So first, let me say, Happy Pride.
You are amazing, you are loved, you are perfect just the way you are.
I wrote a lot of Pride month posts last year for another blog I write for. I won't republish them all, but just be aware that there will be a few coming up. Not all of them have to do with parenting, but I think you can all understand.
Here's is one I wrote a year ago. Enjoy.
I live here
I live here. I live in the gay community. I live here.I try not to live in the past, and I try really hard to give people the benefit of the doubt, but when a straight person tells me what I am or am not allowed to be upset about it really pisses me off. I don't speak 100% for the gay community... we are all individuals who are just put together because of who we love, but as part of the gay community I am allowed to have feelings on things and I'll be damned if straight people are going to tell me it's okay.
I live here. I fucking live here day in and day out. I am gay. I cannot hide that I am gay. I cannot pretend I am not gay. I love a man with all that I am, no amount of pretending will change that. I live this "gay lifestyle" every day of my life. Please don't tell me what I'm allowed to be upset over.
I cannot stand this idea that because gay marriage is "settled" (which it's really not) that suddenly there aren't any problems in the gay community, and we are totally accepted. More than once I've had someone tell me "Well, you all can get married now. I don't get why you still feel the need to act like you are a minority." Excuse me?

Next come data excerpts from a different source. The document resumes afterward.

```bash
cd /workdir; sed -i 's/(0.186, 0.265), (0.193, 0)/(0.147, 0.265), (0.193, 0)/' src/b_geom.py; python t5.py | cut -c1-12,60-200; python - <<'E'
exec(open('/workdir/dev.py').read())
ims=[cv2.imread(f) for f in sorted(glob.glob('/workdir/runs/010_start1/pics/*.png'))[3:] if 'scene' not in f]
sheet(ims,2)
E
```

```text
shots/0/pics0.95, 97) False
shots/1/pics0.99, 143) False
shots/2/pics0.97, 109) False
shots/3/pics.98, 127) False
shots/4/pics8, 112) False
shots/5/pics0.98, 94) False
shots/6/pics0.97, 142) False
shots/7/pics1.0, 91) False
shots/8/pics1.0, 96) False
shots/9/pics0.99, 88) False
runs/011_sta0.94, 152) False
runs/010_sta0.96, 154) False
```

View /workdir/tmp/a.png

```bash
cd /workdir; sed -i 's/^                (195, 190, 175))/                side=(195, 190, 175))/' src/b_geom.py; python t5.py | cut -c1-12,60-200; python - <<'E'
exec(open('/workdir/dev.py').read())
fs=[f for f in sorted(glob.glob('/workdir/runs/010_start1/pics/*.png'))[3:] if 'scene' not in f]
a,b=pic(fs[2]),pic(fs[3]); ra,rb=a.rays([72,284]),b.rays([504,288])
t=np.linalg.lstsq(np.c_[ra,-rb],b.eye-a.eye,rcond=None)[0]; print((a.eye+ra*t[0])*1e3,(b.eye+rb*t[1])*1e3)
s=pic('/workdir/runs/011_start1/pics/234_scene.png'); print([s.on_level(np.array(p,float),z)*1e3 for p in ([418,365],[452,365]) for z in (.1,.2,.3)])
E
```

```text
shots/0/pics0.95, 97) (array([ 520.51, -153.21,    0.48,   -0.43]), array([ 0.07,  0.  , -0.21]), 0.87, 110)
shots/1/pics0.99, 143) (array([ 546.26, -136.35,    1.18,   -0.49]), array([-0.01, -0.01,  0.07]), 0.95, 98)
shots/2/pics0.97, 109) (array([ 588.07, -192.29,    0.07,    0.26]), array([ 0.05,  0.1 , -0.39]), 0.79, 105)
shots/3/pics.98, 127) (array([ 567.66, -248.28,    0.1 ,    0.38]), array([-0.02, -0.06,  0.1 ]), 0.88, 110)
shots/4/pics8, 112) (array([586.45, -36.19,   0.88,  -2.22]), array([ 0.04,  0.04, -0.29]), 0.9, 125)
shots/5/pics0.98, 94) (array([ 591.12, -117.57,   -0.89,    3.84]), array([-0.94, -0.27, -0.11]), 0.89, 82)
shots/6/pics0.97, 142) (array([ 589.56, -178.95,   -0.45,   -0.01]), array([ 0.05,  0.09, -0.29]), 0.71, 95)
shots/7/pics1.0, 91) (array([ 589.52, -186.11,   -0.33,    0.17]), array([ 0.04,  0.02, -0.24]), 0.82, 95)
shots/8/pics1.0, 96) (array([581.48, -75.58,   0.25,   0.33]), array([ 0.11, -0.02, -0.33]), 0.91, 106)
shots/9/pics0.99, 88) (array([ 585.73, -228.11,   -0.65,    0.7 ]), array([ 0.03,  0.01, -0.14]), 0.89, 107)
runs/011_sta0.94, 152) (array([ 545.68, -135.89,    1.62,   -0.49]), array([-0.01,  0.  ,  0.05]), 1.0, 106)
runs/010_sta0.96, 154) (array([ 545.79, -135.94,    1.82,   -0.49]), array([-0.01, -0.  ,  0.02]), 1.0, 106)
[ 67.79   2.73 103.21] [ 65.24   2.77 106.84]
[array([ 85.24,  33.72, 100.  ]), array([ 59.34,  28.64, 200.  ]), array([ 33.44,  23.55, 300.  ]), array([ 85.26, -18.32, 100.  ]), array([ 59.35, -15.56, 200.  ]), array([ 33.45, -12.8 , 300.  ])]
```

How many straight people are kicked off buses for kissing? How many straight people are the target of crimes where they have homophobic phrases carved into their arm simply because they dare to be different? How many children must die before we realize there is still a problem? How many gay youth must attempt suicide before people realize there is a problem? Gay youth are 4 times more likely to attempt suicide. 1/4 of all trans youth have stated they have attempted suicide in their lifetime. I attempted suicide. 3 times in my life to be exact. When do people realize that LGBT people have a problem?
Newsflash:
THERE IS A PROBLEM.
So when a heterosexual person tells me "Well, I think it's okay" I really want to respond "Well if YOU think it's okay, then it MUST be okay!" but I don't. My goal is not to alienate people or make enemies... but sometimes I really wonder what people have to be thinking when they open their mouth.
::I truly love straight allies. I think they are the best thing since sliced bread, so please don't think I want straight people to not be around or to never speak. But sometimes it's not about the allies, it's about those of us who live LGBT lives day in and day out. I live here, I know what is going on in a way you never will.::
I live here. Please just listen to me sometimes. I live here.